2. ASX: OSH (Oil Search Limited)

(Recommendation: Buy, Potential Upside: Low Double-Digit, Mcap: A$7.89 billion)

OSH is engaged in mining and developing oil and gas fields both as an operator and non-operator participant.

Valuation

The stock has been valued using the EV/EBITDA multiple-based illustrative relative valuation method and arrived at a potential upside of 17.69% on 19 August 2021. The company might trade at a slight discount compared to its peers’ average EV/EBITDA (NTM trading multiple), given high sensitivity to average realized oil & condensate price and average realized LNG & gas price. For the purpose of valuation, few peers such as Ampol Ltd (ASX: ADL), Senex Energy Ltd (ASX: SXY), Worley Ltd (ASX: WOR) have been considered.  Considering the prudent liquidity position, underway project pipeline, improved production, and potential risks from the acquisition of Santos, and valuation, we give a “Buy” recommendation on the stock at the current market price of $3.690, down by ~2.895% on 19 August 2021. In addition, the stock has delivered an annualized dividend yield of 0.17%.

3. ASX: SKI (Spark Infrastructure Group)

(Recommendation: Hold, Potential Upside: High Single-Digit, Mcap: A$4.87 billion)

SKI is a leading owner of a diversified portfolio of quality essential service infrastructure.

Valuation

The stock has been valued using the EV/EBITDA multiple-based illustrative relative valuation method and arrived at a potential upside of 9.30% on 19 August 2021. The company might trade at some premium compared to its peers’ median EV/EBITDA (NTM trading multiple), given the successful placement of the renewable pipeline.

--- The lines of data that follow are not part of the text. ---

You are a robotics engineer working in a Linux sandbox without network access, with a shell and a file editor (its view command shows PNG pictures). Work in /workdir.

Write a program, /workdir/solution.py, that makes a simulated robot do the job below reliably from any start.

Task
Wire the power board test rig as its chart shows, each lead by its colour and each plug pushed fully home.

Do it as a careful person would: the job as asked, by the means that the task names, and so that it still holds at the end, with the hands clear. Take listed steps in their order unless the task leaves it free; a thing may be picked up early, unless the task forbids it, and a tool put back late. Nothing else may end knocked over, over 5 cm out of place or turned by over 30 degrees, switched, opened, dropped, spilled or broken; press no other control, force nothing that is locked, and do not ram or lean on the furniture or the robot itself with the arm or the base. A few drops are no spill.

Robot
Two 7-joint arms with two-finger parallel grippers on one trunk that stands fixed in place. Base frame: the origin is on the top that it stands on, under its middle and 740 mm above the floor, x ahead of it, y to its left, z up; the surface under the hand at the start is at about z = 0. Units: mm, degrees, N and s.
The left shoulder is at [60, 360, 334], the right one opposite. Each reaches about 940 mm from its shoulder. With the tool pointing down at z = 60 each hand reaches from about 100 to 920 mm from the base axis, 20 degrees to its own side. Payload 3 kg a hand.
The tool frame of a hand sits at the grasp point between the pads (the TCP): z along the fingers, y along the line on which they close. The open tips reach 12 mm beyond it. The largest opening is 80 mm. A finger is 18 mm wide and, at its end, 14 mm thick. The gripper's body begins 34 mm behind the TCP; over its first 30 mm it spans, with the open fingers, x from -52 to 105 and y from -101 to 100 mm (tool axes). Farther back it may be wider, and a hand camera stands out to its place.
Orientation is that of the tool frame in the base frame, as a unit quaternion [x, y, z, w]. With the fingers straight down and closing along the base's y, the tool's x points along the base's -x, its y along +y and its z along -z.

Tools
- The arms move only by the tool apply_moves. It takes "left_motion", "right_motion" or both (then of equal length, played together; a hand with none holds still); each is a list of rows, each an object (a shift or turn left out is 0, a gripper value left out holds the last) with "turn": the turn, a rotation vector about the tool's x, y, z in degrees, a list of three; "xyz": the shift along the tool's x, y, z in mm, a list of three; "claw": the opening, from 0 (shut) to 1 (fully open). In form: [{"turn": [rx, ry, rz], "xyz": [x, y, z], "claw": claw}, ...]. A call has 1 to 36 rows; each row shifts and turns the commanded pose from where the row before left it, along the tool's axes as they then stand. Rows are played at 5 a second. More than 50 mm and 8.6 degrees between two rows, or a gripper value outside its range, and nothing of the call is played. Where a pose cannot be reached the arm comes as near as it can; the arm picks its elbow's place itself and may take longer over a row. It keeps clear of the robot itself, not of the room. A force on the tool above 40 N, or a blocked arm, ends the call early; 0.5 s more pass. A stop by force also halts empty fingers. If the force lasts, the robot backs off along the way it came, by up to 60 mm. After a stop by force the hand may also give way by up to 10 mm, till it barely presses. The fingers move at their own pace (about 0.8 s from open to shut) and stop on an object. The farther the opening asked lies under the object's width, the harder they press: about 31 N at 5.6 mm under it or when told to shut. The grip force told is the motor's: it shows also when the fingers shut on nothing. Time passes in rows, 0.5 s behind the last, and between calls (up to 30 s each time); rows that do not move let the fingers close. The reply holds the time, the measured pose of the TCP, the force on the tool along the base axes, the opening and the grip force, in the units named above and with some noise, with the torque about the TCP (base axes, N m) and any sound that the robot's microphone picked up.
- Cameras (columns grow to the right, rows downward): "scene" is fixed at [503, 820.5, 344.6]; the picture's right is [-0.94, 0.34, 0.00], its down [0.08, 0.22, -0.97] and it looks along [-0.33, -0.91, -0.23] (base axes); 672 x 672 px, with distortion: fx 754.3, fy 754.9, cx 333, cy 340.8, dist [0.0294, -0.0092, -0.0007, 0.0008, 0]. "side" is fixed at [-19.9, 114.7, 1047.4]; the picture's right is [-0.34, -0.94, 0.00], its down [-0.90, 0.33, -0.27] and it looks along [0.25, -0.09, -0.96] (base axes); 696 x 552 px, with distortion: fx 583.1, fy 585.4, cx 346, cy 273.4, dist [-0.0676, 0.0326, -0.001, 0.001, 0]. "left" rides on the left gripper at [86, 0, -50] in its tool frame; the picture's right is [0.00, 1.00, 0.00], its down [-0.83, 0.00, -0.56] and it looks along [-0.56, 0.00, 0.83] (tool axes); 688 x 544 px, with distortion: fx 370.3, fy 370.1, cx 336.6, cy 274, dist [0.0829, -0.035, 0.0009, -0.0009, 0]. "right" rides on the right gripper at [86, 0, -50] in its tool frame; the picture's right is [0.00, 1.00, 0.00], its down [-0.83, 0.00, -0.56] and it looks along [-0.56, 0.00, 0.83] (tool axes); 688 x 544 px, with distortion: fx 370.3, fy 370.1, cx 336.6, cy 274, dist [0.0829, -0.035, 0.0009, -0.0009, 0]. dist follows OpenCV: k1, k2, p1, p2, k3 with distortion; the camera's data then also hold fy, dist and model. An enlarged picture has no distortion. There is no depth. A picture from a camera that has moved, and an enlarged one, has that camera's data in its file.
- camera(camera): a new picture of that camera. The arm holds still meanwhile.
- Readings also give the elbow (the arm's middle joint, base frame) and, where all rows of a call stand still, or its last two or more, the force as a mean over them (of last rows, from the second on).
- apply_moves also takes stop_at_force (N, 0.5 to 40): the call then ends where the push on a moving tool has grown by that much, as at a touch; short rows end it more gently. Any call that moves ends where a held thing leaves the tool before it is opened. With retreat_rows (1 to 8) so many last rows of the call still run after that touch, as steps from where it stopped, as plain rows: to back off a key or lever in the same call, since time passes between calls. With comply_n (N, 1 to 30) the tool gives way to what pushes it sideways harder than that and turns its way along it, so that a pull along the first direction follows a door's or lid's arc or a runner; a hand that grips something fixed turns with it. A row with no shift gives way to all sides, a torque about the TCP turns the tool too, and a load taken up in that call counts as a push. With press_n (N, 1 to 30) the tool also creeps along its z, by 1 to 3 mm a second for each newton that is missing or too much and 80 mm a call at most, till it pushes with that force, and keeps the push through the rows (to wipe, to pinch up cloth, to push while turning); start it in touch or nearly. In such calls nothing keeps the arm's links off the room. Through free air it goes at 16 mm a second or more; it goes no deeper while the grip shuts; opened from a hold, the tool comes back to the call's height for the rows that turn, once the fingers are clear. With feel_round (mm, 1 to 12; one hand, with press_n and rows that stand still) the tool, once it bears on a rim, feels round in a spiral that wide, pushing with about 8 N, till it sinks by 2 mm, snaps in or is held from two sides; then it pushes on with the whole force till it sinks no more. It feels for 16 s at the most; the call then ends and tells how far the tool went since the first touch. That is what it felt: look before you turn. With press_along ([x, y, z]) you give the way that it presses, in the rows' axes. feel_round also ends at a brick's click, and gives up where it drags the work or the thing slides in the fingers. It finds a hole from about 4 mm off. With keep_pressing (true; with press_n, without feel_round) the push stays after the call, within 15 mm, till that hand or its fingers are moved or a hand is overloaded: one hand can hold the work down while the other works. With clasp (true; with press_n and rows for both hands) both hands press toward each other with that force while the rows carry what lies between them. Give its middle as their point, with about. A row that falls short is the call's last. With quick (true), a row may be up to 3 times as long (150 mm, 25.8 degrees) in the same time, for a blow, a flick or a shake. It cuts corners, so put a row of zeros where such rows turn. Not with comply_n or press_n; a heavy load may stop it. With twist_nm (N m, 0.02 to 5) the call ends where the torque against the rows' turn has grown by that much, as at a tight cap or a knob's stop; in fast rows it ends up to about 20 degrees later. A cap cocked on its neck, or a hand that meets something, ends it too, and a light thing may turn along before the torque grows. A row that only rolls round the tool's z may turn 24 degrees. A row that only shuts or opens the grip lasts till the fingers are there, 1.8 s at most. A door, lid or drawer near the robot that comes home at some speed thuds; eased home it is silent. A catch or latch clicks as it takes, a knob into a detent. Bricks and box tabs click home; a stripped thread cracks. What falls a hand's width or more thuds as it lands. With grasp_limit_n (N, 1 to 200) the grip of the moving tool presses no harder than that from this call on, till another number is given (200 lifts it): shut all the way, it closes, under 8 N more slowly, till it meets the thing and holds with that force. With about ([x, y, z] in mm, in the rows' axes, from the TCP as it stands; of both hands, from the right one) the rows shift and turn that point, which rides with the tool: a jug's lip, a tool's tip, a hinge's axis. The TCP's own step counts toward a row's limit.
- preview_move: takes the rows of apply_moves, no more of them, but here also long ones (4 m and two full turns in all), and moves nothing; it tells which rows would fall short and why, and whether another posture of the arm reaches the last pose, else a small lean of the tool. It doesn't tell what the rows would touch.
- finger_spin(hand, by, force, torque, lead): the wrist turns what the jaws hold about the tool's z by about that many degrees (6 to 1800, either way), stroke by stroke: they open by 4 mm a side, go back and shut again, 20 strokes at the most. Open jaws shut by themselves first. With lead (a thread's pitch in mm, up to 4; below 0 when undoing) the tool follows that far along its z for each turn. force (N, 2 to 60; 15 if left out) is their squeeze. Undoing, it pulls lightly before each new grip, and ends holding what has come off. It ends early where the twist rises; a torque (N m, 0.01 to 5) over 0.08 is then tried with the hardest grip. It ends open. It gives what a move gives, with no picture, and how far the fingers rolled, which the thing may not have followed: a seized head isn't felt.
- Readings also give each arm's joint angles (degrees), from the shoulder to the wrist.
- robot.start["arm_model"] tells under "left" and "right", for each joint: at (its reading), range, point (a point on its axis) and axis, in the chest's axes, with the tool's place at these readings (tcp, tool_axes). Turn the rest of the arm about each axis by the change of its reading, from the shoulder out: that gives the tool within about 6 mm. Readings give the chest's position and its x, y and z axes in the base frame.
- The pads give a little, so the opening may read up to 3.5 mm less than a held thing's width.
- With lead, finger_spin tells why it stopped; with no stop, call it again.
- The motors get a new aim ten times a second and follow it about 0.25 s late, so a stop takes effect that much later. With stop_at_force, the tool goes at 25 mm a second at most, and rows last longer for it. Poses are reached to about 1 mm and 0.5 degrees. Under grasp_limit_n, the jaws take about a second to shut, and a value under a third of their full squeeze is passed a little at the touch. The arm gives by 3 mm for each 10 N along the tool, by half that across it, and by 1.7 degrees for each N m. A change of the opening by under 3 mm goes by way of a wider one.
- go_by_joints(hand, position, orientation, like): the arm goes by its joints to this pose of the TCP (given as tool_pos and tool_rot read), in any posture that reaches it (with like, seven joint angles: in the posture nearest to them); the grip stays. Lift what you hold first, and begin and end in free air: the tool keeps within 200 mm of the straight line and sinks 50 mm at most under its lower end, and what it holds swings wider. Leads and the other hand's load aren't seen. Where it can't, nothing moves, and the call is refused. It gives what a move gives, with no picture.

For the purpose of valuation, few peers such as Meridian Energy Ltd (ASX: MEZ), Genex Power Ltd (ASX: GNX), Mercury NZ Ltd (ASX: MCY), have been considered. Considering the stable fundamentals, marginal impact from exogenous factors, diversification into renewable projects, and valuation, we give a “Hold” recommendation on the stock at the current market price of $2.730, down by ~1.799% on 19 August 2021. In addition, the stock has delivered an annualized dividend yield of 4.67%.

4. ASX: VEA (Viva Energy Group Limited)

(Recommendation: Hold, Potential Upside: High Single-Digit, Mcap: A$3.16 billion)

VEA is engaged in the manufacturing, distribution and supply of petroleum products to retail and commercial customers.

Valuation

The stock has been valued using the EV/EBITDA multiple-based illustrative relative valuation method and arrived at a potential upside of 9.87% on 19 August 2021. The company might trade at some discount compared to its peers’ average EV/EBITDA (NTM trading multiple), considering significant exposure to commodity prices and declining refining business contributions. For the purpose of valuation, few peers such as Ampol Ltd (ASX: ADL), Senex Energy Ltd (ASX: SXY), Worley Ltd. (ASX: WOR), have been considered. Considering the sales volume recoveries, expectations on positive NPAT, long-term view over capex, and valuation, we give a “Hold” recommendation on the stock at the current market price of $1.945, down by ~1.270% on 19 August 2021. 

Note: All the recommendations and the calculations are based on the closing price of 19 August 2021. The financial information has been retrieved from the respective company’s website and REFINITIV.  

Investment decisions should be made depending on the investors' appetite on upside potential, risks, holding duration, and any previous holdings. Investors can consider exiting from the stock if the Target Price mentioned as per the Valuation has been achieved and subject to the factors discussed above.